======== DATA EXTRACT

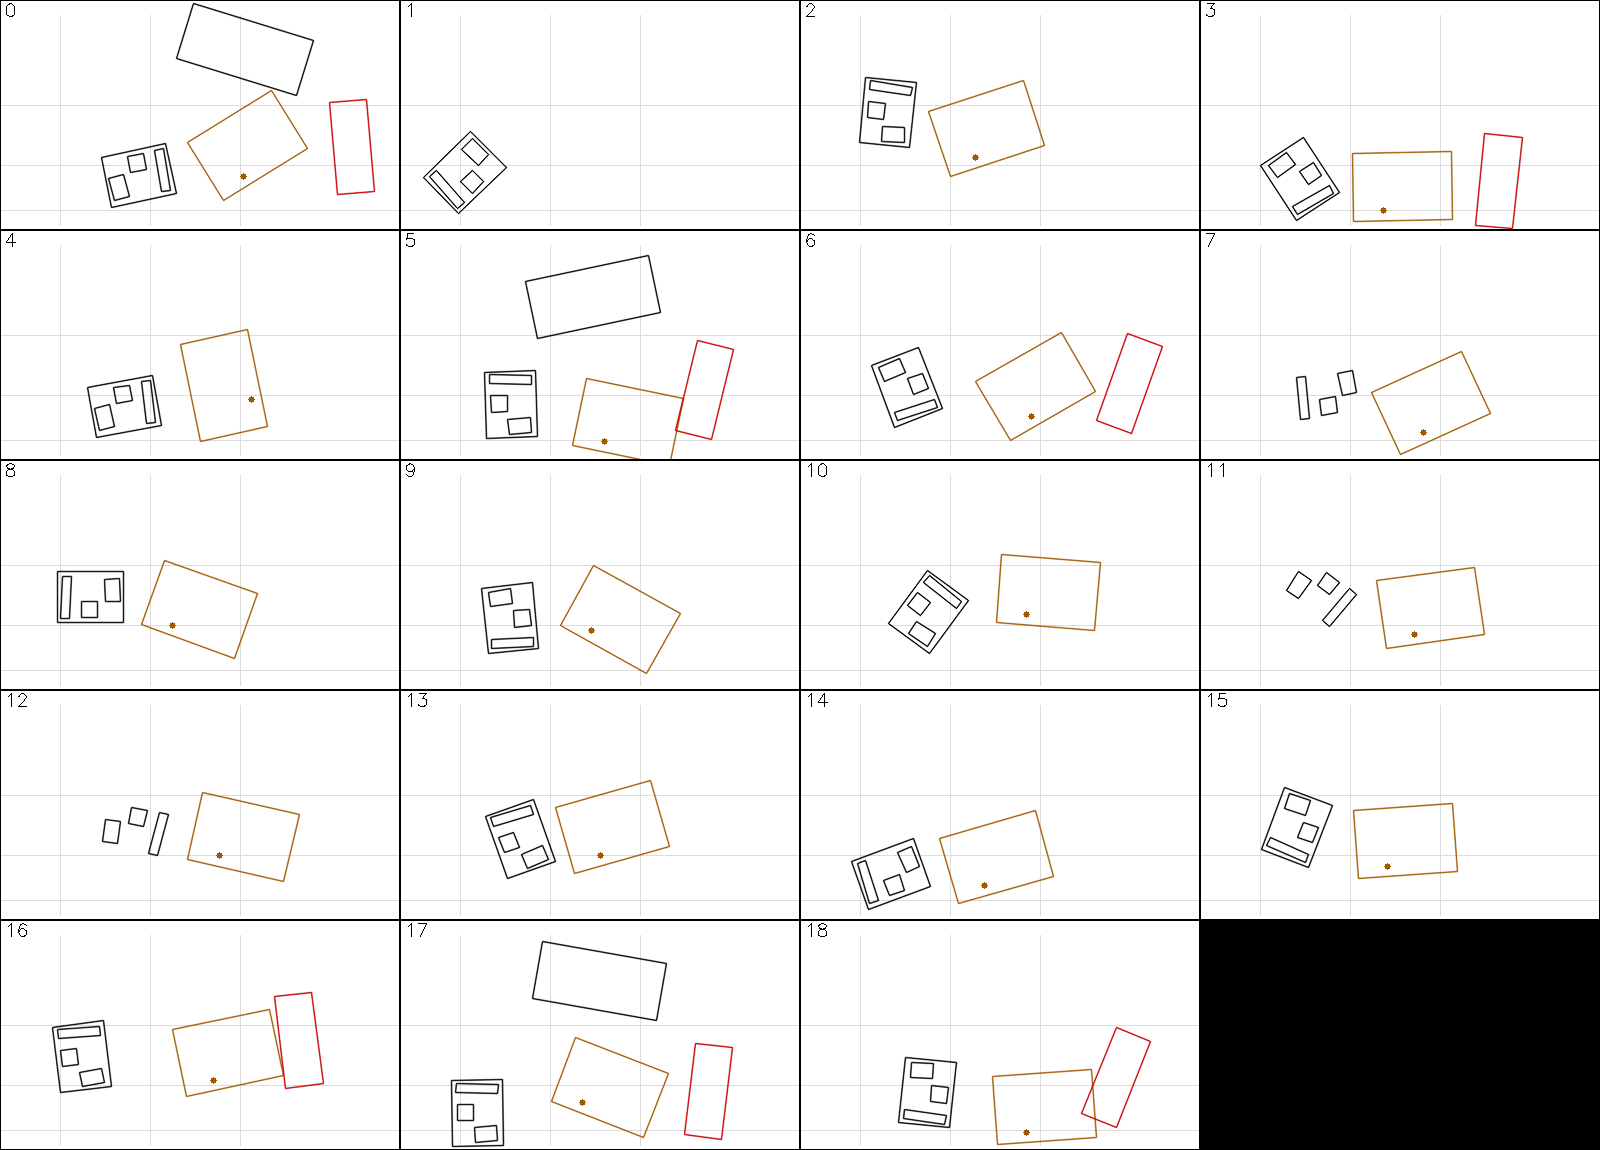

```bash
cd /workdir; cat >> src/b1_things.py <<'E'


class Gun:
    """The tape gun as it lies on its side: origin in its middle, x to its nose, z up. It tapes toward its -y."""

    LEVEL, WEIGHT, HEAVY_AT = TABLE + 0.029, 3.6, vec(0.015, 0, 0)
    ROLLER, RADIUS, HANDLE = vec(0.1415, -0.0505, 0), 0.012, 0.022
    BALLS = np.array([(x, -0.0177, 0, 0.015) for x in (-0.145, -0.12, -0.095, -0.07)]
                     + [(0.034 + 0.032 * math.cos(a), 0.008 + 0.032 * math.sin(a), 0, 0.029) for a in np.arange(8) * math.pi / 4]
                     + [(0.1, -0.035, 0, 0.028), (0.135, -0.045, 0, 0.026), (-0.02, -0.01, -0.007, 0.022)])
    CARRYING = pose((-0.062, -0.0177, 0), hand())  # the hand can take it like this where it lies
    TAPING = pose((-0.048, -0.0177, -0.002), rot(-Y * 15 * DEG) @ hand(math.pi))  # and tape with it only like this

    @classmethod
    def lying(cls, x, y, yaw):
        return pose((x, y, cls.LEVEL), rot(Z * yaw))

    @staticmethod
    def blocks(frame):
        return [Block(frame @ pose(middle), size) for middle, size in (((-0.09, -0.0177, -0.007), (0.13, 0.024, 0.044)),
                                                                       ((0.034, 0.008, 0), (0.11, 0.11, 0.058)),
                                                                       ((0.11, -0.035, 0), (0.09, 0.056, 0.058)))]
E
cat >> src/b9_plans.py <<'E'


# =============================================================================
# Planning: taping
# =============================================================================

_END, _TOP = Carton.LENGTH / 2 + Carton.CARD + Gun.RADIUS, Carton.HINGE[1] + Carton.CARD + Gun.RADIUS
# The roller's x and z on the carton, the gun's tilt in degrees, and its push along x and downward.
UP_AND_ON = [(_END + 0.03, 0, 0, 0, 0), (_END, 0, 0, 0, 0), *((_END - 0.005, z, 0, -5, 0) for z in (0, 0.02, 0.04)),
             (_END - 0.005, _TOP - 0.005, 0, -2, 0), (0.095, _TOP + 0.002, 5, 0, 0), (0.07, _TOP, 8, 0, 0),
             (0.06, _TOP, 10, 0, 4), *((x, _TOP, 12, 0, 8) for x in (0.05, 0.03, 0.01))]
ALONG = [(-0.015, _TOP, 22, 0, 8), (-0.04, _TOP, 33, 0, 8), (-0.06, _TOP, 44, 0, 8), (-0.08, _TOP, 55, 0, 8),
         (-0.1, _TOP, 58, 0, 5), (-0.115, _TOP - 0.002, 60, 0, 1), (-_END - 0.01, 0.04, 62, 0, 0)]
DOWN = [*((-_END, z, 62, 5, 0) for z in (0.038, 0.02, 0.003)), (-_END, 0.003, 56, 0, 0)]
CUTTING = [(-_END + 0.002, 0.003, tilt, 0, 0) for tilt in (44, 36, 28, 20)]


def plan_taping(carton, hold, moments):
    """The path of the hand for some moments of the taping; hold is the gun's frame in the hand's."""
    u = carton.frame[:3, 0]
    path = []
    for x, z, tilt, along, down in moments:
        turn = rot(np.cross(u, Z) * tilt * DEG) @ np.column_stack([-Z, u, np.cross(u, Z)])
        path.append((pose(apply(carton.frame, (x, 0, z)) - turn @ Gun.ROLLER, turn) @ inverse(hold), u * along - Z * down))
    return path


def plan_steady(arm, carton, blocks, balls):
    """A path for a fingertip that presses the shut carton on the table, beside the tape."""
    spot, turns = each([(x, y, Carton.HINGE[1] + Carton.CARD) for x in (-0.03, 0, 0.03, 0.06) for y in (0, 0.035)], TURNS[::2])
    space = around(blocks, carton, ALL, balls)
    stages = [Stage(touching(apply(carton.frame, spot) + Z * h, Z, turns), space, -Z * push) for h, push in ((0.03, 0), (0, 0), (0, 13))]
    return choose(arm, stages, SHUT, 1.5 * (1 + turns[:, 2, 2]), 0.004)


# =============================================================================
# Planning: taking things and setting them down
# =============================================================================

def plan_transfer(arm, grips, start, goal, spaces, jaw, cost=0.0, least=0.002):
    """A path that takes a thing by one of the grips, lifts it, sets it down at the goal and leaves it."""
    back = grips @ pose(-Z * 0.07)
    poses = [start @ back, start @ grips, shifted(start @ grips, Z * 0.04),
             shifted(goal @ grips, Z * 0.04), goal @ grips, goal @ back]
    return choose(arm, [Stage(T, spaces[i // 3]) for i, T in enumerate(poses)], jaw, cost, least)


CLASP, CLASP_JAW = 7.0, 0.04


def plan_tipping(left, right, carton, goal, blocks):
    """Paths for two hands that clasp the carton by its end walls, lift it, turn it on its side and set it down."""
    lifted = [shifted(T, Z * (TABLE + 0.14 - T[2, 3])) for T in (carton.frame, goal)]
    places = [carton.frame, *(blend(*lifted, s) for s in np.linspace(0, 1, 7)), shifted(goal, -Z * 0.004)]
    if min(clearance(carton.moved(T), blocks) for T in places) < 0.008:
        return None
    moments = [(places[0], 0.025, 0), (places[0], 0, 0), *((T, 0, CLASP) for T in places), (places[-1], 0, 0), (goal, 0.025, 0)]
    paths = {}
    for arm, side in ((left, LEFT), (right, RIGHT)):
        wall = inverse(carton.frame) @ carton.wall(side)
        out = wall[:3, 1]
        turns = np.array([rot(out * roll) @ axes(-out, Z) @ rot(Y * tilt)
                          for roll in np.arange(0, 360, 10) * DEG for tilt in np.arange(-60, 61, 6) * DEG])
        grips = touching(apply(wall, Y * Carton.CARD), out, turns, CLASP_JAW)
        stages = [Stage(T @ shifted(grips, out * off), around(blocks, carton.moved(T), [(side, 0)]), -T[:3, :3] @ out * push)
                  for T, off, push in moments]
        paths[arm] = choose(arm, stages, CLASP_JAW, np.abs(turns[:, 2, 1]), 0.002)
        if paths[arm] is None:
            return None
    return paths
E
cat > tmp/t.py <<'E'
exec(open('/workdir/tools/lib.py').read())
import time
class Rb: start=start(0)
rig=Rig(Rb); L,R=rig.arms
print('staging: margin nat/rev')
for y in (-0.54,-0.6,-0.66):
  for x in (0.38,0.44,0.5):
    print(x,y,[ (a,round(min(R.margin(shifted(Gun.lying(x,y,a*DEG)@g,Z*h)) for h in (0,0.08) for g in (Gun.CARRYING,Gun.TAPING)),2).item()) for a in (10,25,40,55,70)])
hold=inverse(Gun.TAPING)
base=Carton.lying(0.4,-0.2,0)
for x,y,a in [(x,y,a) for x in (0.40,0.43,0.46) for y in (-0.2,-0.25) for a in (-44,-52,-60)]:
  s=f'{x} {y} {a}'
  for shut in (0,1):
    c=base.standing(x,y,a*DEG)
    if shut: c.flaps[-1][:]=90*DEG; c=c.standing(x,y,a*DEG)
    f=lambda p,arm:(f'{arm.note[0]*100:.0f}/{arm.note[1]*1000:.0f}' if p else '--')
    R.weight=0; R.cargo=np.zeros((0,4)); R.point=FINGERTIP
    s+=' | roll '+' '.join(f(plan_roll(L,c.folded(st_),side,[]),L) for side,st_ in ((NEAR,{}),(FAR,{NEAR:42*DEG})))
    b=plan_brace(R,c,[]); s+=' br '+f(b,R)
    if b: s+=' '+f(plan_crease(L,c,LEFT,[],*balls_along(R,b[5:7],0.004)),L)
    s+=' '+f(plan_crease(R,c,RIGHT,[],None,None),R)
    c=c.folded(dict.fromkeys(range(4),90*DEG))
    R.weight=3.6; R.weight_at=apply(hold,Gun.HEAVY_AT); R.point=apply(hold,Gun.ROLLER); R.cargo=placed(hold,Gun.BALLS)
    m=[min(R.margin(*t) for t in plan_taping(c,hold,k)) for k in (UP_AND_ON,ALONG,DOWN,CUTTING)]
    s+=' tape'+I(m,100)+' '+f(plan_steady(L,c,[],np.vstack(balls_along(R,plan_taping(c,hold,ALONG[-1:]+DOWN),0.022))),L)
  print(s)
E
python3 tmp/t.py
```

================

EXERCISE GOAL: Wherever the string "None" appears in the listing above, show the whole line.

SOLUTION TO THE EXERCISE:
        return None
        if paths[arm] is None:
            return None
    s+=' '+f(plan_crease(R,c,RIGHT,[],None,None),R)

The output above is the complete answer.